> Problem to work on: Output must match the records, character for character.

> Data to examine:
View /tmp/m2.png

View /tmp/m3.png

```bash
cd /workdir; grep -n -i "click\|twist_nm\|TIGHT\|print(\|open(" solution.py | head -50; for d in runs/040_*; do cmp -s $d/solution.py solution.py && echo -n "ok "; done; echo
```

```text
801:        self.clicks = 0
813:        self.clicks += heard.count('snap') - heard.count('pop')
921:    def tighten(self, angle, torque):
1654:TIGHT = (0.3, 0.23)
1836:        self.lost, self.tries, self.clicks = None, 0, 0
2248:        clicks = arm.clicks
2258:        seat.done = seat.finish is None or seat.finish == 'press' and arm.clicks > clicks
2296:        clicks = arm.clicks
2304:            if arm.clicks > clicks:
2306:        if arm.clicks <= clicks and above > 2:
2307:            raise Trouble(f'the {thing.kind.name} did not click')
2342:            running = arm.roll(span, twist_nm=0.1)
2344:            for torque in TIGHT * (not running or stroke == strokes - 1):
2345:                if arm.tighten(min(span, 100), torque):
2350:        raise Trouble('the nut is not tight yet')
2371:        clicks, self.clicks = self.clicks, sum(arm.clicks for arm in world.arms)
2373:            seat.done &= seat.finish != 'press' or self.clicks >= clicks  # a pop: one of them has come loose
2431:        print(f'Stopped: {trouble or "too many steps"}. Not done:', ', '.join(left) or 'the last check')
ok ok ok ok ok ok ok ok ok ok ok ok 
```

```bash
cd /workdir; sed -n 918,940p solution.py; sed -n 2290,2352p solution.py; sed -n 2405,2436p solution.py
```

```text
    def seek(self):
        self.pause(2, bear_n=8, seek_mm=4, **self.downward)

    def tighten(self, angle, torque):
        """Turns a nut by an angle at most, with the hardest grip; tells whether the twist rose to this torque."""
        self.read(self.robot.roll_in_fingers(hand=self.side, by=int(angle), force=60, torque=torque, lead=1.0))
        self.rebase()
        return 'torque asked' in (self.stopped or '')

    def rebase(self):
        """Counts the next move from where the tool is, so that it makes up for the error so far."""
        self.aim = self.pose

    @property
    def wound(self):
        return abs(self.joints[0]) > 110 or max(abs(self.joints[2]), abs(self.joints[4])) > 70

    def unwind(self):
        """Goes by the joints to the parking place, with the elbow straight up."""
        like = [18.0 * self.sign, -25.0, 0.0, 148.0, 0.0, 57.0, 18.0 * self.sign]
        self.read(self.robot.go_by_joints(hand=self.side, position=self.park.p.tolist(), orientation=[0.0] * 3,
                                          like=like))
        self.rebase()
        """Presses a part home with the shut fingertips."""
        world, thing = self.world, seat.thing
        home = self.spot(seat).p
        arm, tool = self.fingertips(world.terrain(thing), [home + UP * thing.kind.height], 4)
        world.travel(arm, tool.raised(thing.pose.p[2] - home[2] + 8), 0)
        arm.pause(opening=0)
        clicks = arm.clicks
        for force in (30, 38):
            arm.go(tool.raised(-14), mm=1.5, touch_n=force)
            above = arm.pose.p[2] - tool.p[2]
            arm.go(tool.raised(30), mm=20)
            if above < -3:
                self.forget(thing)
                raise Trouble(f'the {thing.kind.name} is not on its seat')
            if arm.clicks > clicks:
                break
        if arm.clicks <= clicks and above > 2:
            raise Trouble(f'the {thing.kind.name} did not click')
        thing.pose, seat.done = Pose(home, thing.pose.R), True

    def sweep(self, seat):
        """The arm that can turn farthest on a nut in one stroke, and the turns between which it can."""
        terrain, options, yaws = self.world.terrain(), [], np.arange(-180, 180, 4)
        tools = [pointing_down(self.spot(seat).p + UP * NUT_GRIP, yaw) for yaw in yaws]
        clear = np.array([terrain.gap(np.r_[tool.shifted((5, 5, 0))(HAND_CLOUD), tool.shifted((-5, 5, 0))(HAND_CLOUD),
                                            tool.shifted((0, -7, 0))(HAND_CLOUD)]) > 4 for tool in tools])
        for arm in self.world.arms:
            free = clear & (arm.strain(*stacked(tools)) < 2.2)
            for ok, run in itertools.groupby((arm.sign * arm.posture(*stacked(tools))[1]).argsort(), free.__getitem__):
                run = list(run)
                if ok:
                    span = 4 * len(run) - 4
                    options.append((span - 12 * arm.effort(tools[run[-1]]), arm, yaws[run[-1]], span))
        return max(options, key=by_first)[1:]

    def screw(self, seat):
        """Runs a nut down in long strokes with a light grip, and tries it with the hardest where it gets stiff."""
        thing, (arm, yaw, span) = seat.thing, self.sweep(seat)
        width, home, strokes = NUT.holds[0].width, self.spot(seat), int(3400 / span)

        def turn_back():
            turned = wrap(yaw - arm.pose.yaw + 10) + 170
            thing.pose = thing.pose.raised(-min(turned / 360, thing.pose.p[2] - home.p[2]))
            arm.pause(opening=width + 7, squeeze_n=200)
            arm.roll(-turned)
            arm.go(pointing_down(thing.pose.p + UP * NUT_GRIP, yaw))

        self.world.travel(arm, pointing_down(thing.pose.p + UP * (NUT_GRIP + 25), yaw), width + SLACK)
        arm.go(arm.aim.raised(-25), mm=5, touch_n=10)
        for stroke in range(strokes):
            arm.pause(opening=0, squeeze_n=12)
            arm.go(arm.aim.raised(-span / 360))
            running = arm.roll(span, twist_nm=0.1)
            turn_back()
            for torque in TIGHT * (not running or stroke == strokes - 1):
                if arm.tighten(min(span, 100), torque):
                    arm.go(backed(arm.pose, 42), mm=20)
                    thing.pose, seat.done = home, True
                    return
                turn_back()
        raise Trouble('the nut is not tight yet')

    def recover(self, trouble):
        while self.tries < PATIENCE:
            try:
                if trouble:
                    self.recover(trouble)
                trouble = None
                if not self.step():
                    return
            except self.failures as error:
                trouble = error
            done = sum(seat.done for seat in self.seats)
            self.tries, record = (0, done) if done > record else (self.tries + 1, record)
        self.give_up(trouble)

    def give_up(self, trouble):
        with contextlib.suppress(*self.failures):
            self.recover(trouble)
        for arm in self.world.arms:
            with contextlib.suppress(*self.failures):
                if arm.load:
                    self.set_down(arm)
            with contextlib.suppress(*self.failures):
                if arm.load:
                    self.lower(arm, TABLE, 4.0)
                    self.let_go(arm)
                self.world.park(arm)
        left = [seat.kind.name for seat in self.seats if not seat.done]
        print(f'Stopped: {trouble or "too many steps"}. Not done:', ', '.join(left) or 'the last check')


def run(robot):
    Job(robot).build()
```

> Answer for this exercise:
View /tmp/m2.png

View /tmp/m3.png

```bash
cd /workdir; grep -n -i "click\|twist_nm\|TIGHT\|print(\|open(" solution.py | head -50; for d in runs/040_*; do cmp -s $d/solution.py solution.py && echo -n "ok "; done; echo
```

```text
801:        self.clicks = 0
813:        self.clicks += heard.count('snap') - heard.count('pop')
921:    def tighten(self, angle, torque):
1654:TIGHT = (0.3, 0.23)
1836:        self.lost, self.tries, self.clicks = None, 0, 0
2248:        clicks = arm.clicks
2258:        seat.done = seat.finish is None or seat.finish == 'press' and arm.clicks > clicks
2296:        clicks = arm.clicks
2304:            if arm.clicks > clicks:
2306:        if arm.clicks <= clicks and above > 2:
2307:            raise Trouble(f'the {thing.kind.name} did not click')
2342:            running = arm.roll(span, twist_nm=0.1)
2344:            for torque in TIGHT * (not running or stroke == strokes - 1):
2345:                if arm.tighten(min(span, 100), torque):
2350:        raise Trouble('the nut is not tight yet')
2371:        clicks, self.clicks = self.clicks, sum(arm.clicks for arm in world.arms)
2373:            seat.done &= seat.finish != 'press' or self.clicks >= clicks  # a pop: one of them has come loose
2431:        print(f'Stopped: {trouble or "too many steps"}. Not done:', ', '.join(left) or 'the last check')
ok ok ok ok ok ok ok ok ok ok ok ok 
```

```bash
cd /workdir; sed -n 918,940p solution.py; sed -n 2290,2352p solution.py; sed -n 2405,2436p solution.py
```

```text
    def seek(self):
        self.pause(2, bear_n=8, seek_mm=4, **self.downward)

    def tighten(self, angle, torque):
        """Turns a nut by an angle at most, with the hardest grip; tells whether the twist rose to this torque."""
        self.read(self.robot.roll_in_fingers(hand=self.side, by=int(angle), force=60, torque=torque, lead=1.0))
        self.rebase()
        return 'torque asked' in (self.stopped or '')

    def rebase(self):
        """Counts the next move from where the tool is, so that it makes up for the error so far."""
        self.aim = self.pose

    @property
    def wound(self):
        return abs(self.joints[0]) > 110 or max(abs(self.joints[2]), abs(self.joints[4])) > 70

    def unwind(self):
        """Goes by the joints to the parking place, with the elbow straight up."""
        like = [18.0 * self.sign, -25.0, 0.0, 148.0, 0.0, 57.0, 18.0 * self.sign]
        self.read(self.robot.go_by_joints(hand=self.side, position=self.park.p.tolist(), orientation=[0.0] * 3,
                                          like=like))
        self.rebase()
        """Presses a part home with the shut fingertips."""
        world, thing = self.world, seat.thing
        home = self.spot(seat).p
        arm, tool = self.fingertips(world.terrain(thing), [home + UP * thing.kind.height], 4)
        world.travel(arm, tool.raised(thing.pose.p[2] - home[2] + 8), 0)
        arm.pause(opening=0)
        clicks = arm.clicks
        for force in (30, 38):
            arm.go(tool.raised(-14), mm=1.5, touch_n=force)
            above = arm.pose.p[2] - tool.p[2]
            arm.go(tool.raised(30), mm=20)
            if above < -3:
                self.forget(thing)
                raise Trouble(f'the {thing.kind.name} is not on its seat')
            if arm.clicks > clicks:
                break
        if arm.clicks <= clicks and above > 2:
            raise Trouble(f'the {thing.kind.name} did not click')
        thing.pose, seat.done = Pose(home, thing.pose.R), True

    def sweep(self, seat):
        """The arm that can turn farthest on a nut in one stroke, and the turns between which it can."""
        terrain, options, yaws = self.world.terrain(), [], np.arange(-180, 180, 4)
        tools = [pointing_down(self.spot(seat).p + UP * NUT_GRIP, yaw) for yaw in yaws]
        clear = np.array([terrain.gap(np.r_[tool.shifted((5, 5, 0))(HAND_CLOUD), tool.shifted((-5, 5, 0))(HAND_CLOUD),
                                            tool.shifted((0, -7, 0))(HAND_CLOUD)]) > 4 for tool in tools])
        for arm in self.world.arms:
            free = clear & (arm.strain(*stacked(tools)) < 2.2)
            for ok, run in itertools.groupby((arm.sign * arm.posture(*stacked(tools))[1]).argsort(), free.__getitem__):
                run = list(run)
                if ok:
                    span = 4 * len(run) - 4
                    options.append((span - 12 * arm.effort(tools[run[-1]]), arm, yaws[run[-1]], span))
        return max(options, key=by_first)[1:]

    def screw(self, seat):
        """Runs a nut down in long strokes with a light grip, and tries it with the hardest where it gets stiff."""
        thing, (arm, yaw, span) = seat.thing, self.sweep(seat)
        width, home, strokes = NUT.holds[0].width, self.spot(seat), int(3400 / span)

        def turn_back():
            turned = wrap(yaw - arm.pose.yaw + 10) + 170
            thing.pose = thing.pose.raised(-min(turned / 360, thing.pose.p[2] - home.p[2]))
            arm.pause(opening=width + 7, squeeze_n=200)
            arm.roll(-turned)
            arm.go(pointing_down(thing.pose.p + UP * NUT_GRIP, yaw))

        self.world.travel(arm, pointing_down(thing.pose.p + UP * (NUT_GRIP + 25), yaw), width + SLACK)
        arm.go(arm.aim.raised(-25), mm=5, touch_n=10)
        for stroke in range(strokes):
            arm.pause(opening=0, squeeze_n=12)
            arm.go(arm.aim.raised(-span / 360))
            running = arm.roll(span, twist_nm=0.1)
            turn_back()
            for torque in TIGHT * (not running or stroke == strokes - 1):
                if arm.tighten(min(span, 100), torque):
                    arm.go(backed(arm.pose, 42), mm=20)
                    thing.pose, seat.done = home, True
                    return
                turn_back()
        raise Trouble('the nut is not tight yet')

    def recover(self, trouble):
        while self.tries < PATIENCE:
            try:
                if trouble:
                    self.recover(trouble)
                trouble = None
                if not self.step():
                    return
            except self.failures as error:
                trouble = error
            done = sum(seat.done for seat in self.seats)
            self.tries, record = (0, done) if done > record else (self.tries + 1, record)
        self.give_up(trouble)

    def give_up(self, trouble):
        with contextlib.suppress(*self.failures):
            self.recover(trouble)
        for arm in self.world.arms:
            with contextlib.suppress(*self.failures):
                if arm.load:
                    self.set_down(arm)
            with contextlib.suppress(*self.failures):
                if arm.load:
                    self.lower(arm, TABLE, 4.0)
                    self.let_go(arm)
                self.world.park(arm)
        left = [seat.kind.name for seat in self.seats if not seat.done]
        print(f'Stopped: {trouble or "too many steps"}. Not done:', ', '.join(left) or 'the last check')


def run(robot):
    Job(robot).build()
```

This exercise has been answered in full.